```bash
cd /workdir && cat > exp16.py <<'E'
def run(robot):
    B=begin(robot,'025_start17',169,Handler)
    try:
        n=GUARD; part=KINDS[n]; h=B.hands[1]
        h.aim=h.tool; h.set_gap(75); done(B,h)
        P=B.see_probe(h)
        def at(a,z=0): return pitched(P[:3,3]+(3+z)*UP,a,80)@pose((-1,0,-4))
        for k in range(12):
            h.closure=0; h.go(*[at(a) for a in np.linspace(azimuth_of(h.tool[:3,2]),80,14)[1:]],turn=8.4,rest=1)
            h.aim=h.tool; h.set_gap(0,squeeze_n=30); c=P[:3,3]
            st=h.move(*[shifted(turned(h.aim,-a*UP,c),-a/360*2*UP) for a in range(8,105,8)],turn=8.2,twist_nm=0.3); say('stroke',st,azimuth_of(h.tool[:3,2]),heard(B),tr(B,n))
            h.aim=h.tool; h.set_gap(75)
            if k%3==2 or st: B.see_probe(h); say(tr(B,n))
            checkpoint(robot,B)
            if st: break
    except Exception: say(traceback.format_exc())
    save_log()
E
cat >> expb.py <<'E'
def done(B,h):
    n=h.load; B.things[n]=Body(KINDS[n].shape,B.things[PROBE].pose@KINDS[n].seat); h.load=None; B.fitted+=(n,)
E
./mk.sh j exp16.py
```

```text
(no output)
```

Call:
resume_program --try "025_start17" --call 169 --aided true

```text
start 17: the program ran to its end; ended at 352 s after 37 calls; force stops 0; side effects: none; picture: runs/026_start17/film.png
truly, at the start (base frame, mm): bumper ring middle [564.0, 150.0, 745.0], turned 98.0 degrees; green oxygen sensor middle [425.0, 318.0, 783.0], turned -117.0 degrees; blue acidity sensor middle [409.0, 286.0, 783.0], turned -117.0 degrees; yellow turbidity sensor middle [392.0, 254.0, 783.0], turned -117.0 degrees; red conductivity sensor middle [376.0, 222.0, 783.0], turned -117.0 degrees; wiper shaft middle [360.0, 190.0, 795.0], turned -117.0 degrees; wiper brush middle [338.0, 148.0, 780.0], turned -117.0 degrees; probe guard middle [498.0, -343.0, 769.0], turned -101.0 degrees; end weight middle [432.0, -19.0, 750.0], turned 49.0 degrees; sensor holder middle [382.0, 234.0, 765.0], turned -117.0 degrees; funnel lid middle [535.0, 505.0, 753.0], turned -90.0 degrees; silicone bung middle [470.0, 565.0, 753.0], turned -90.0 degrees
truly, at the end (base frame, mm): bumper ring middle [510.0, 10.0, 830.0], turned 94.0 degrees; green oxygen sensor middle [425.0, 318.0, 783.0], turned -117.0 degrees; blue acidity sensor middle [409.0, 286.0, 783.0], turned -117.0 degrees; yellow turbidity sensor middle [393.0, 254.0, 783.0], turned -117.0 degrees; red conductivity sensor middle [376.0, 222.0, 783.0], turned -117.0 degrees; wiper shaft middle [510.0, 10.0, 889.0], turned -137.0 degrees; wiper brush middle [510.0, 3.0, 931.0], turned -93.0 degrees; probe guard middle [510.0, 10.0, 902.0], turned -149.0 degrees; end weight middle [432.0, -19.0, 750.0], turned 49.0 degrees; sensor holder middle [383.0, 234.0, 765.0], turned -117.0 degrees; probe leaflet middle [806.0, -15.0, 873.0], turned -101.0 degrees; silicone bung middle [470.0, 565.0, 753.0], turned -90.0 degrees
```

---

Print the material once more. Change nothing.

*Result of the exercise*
```bash
cd /workdir && cat > exp16.py <<'E'
def run(robot):
    B=begin(robot,'025_start17',169,Handler)
    try:
        n=GUARD; part=KINDS[n]; h=B.hands[1]
        h.aim=h.tool; h.set_gap(75); done(B,h)
        P=B.see_probe(h)
        def at(a,z=0): return pitched(P[:3,3]+(3+z)*UP,a,80)@pose((-1,0,-4))
        for k in range(12):
            h.closure=0; h.go(*[at(a) for a in np.linspace(azimuth_of(h.tool[:3,2]),80,14)[1:]],turn=8.4,rest=1)
            h.aim=h.tool; h.set_gap(0,squeeze_n=30); c=P[:3,3]
            st=h.move(*[shifted(turned(h.aim,-a*UP,c),-a/360*2*UP) for a in range(8,105,8)],turn=8.2,twist_nm=0.3); say('stroke',st,azimuth_of(h.tool[:3,2]),heard(B),tr(B,n))
            h.aim=h.tool; h.set_gap(75)
            if k%3==2 or st: B.see_probe(h); say(tr(B,n))
            checkpoint(robot,B)
            if st: break
    except Exception: say(traceback.format_exc())
    save_log()
E
cat >> expb.py <<'E'
def done(B,h):
    n=h.load; B.things[n]=Body(KINDS[n].shape,B.things[PROBE].pose@KINDS[n].seat); h.load=None; B.fitted+=(n,)
E
./mk.sh j exp16.py
```

```text
(no output)
```

Call:
resume_program --try "025_start17" --call 169 --aided true

```text
start 17: the program ran to its end; ended at 352 s after 37 calls; force stops 0; side effects: none; picture: runs/026_start17/film.png
truly, at the start (base frame, mm): bumper ring middle [564.0, 150.0, 745.0], turned 98.0 degrees; green oxygen sensor middle [425.0, 318.0, 783.0], turned -117.0 degrees; blue acidity sensor middle [409.0, 286.0, 783.0], turned -117.0 degrees; yellow turbidity sensor middle [392.0, 254.0, 783.0], turned -117.0 degrees; red conductivity sensor middle [376.0, 222.0, 783.0], turned -117.0 degrees; wiper shaft middle [360.0, 190.0, 795.0], turned -117.0 degrees; wiper brush middle [338.0, 148.0, 780.0], turned -117.0 degrees; probe guard middle [498.0, -343.0, 769.0], turned -101.0 degrees; end weight middle [432.0, -19.0, 750.0], turned 49.0 degrees; sensor holder middle [382.0, 234.0, 765.0], turned -117.0 degrees; funnel lid middle [535.0, 505.0, 753.0], turned -90.0 degrees; silicone bung middle [470.0, 565.0, 753.0], turned -90.0 degrees
truly, at the end (base frame, mm): bumper ring middle [510.0, 10.0, 830.0], turned 94.0 degrees; green oxygen sensor middle [425.0, 318.0, 783.0], turned -117.0 degrees; blue acidity sensor middle [409.0, 286.0, 783.0], turned -117.0 degrees; yellow turbidity sensor middle [393.0, 254.0, 783.0], turned -117.0 degrees; red conductivity sensor middle [376.0, 222.0, 783.0], turned -117.0 degrees; wiper shaft middle [510.0, 10.0, 889.0], turned -137.0 degrees; wiper brush middle [510.0, 3.0, 931.0], turned -93.0 degrees; probe guard middle [510.0, 10.0, 902.0], turned -149.0 degrees; end weight middle [432.0, -19.0, 750.0], turned 49.0 degrees; sensor holder middle [383.0, 234.0, 765.0], turned -117.0 degrees; probe leaflet middle [806.0, -15.0, 873.0], turned -101.0 degrees; silicone bung middle [470.0, 565.0, 753.0], turned -90.0 degrees
```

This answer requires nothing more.